BMW is zowat synoniem met boxermotoren. De boxertwin heeft twee liggende, tegenover elkaar gezette cilinders. De krukas draait in het midden tussen de twee cilinders. Het voordeel ervan is een laag zwaartepunt, wat de wegligging ten goede komt.
De R-modellen zijn nu de populairste BMW-motoren, en met de RT (de toermotor) heeft BMW zelfs al enkele jaren een van de meest verkochte machines in België. Voor het modeljaar 2005 kwam de ST erbij, een sportieve toermotor, en kreeg de RT een facelift. De cilinderinhoud van de twee modellen is 1200 cc, 50 cc meer dan de boxermotoren van vorig jaar.
De ST heeft een sportieve zit, een voor BMW rudimentair dashboard, handvatverwarming, ABS en aanhechtingspunten voor zijkoffers. De motor is dankzij het lage zwaartepunt makkelijk in de bochten te leggen. De voorvering is op Vlaamse betonwegen echter onaangenaam hard. De twin produceert ook veel trillingen die in het stuur voelbaar blijven. De stuurhelften zijn sportief laag, maar bij lage snelheden levert dat pijnlijke polsen en handen op. De vormgeving is op zijn minst gezegd speciaal. De hoekige kuip met twee boven elkaar geplaatste koplampen vinden we uitgesproken lelijk, maar smaken verschillen.
Van de toerversie kan je hetzelfde zeggen. De een zal die mooi vinden, de ander lelijk. De kuip is groter dan zijn voorganger, de R1150RT. De RT is in vergelijking met de ST veel luxueuzer uitgevoerd: er is een radio aan boord, het dashboard lijkt wel op dat van een auto, er is naast handvatverwarming ook zadelverwarming (daar zijn overigens klachten over: te heet in tweede stand) en de ruit is elektronisch verstelbaar (manueel bij de ST). De RT is dan ook veel zwaarder dan de ST. Bovendien zit het gewicht wat hoger door de groter uitgevoerde kuip. Daarom heeft de RT de neiging wat te waggelen. Op de RT is een hoog stuur gemonteerd, waardoor je rechtop zit en geen druk op de polsen voelt. Opvallend is dat trillingen bij de RT minder voelbaar zijn.
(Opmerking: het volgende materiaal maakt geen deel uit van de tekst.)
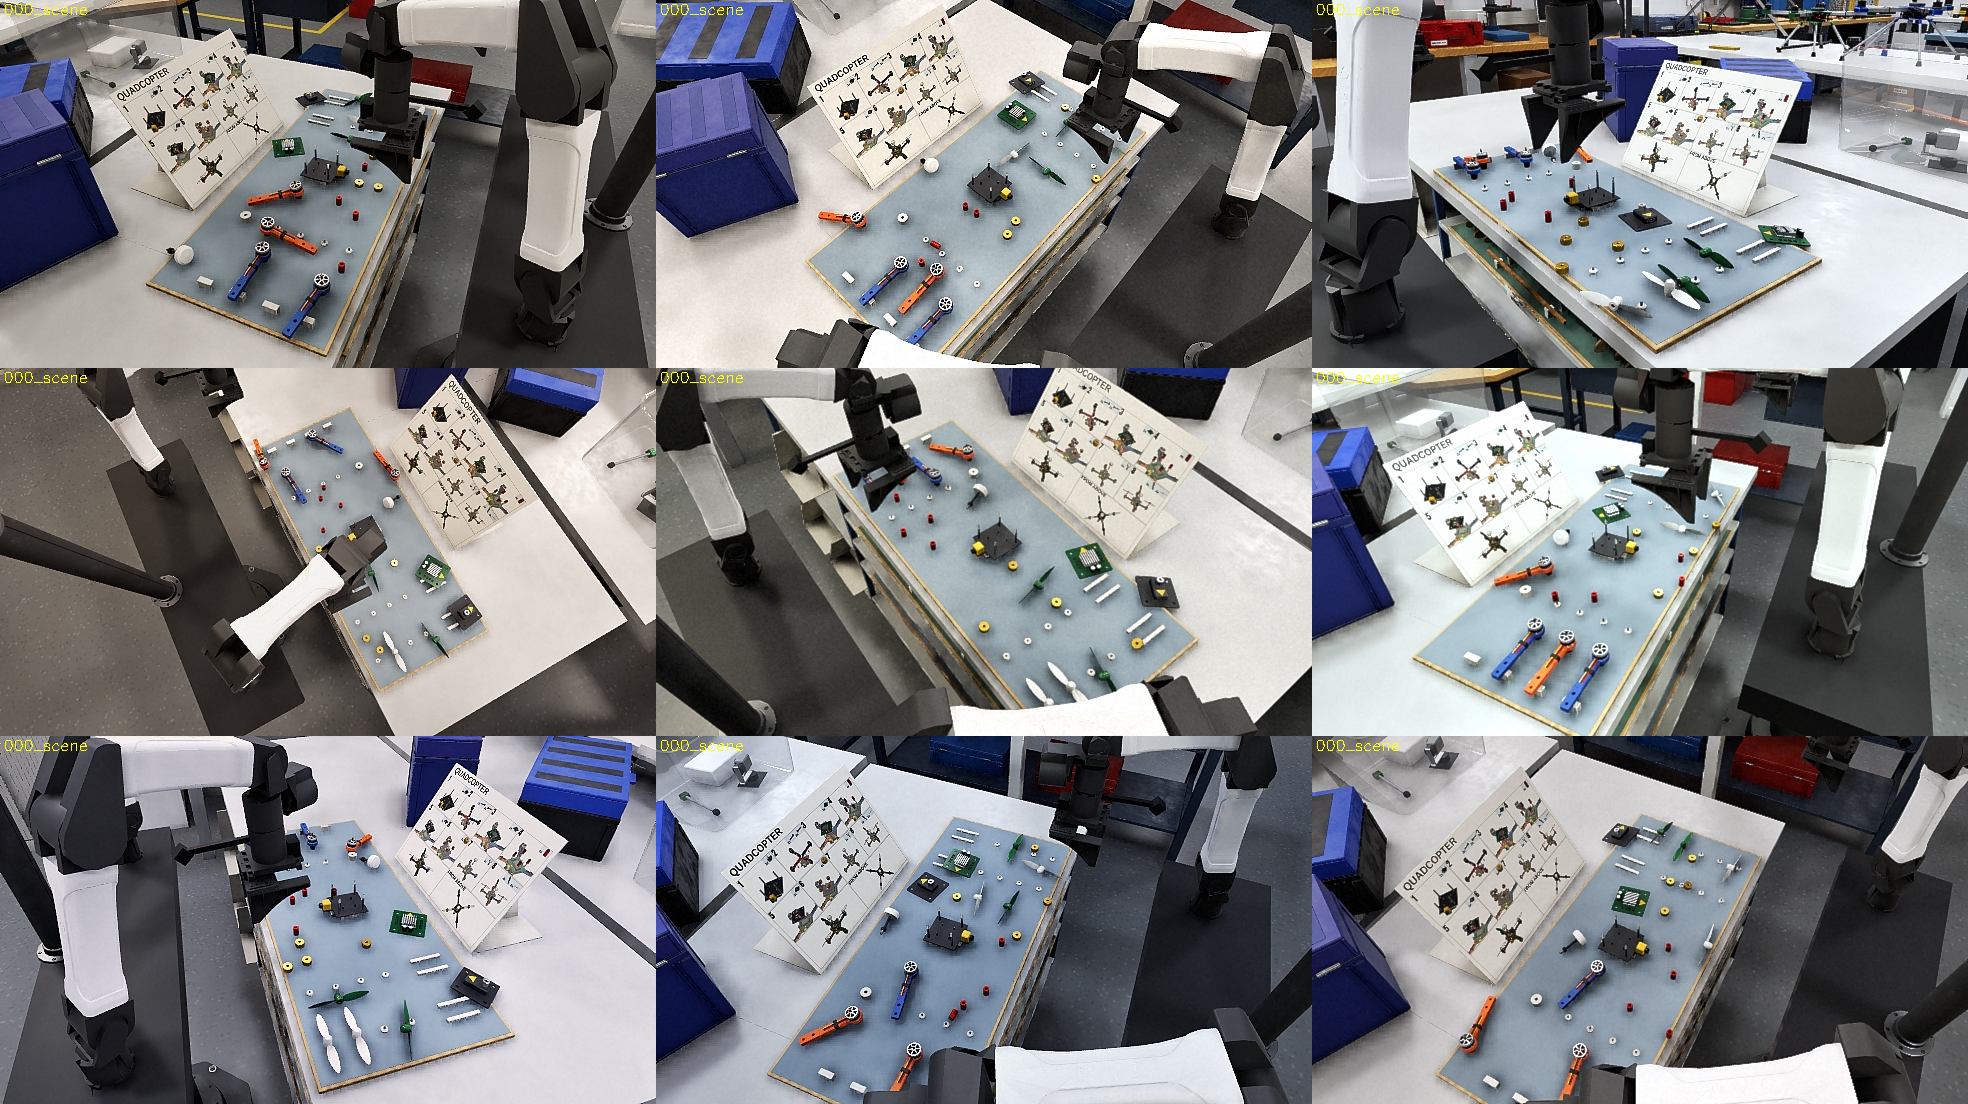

De RT is ook uitgerust met zijkoffers. Leuk voor een vakantietrip, maar onpraktisch in het dagelijks verkeer: het maakt de motor breed. Daarenboven knal je bij het afstappen vaak met de hak van je laars tegen die koffer. Voor beide modellen geldt dat er meer dan genoeg vermogen aanwezig is, zodat je vanuit een lage versnelling al kunt doortrekken. Maar bij de RT mis je toch de lichtvoetigheid van de ST.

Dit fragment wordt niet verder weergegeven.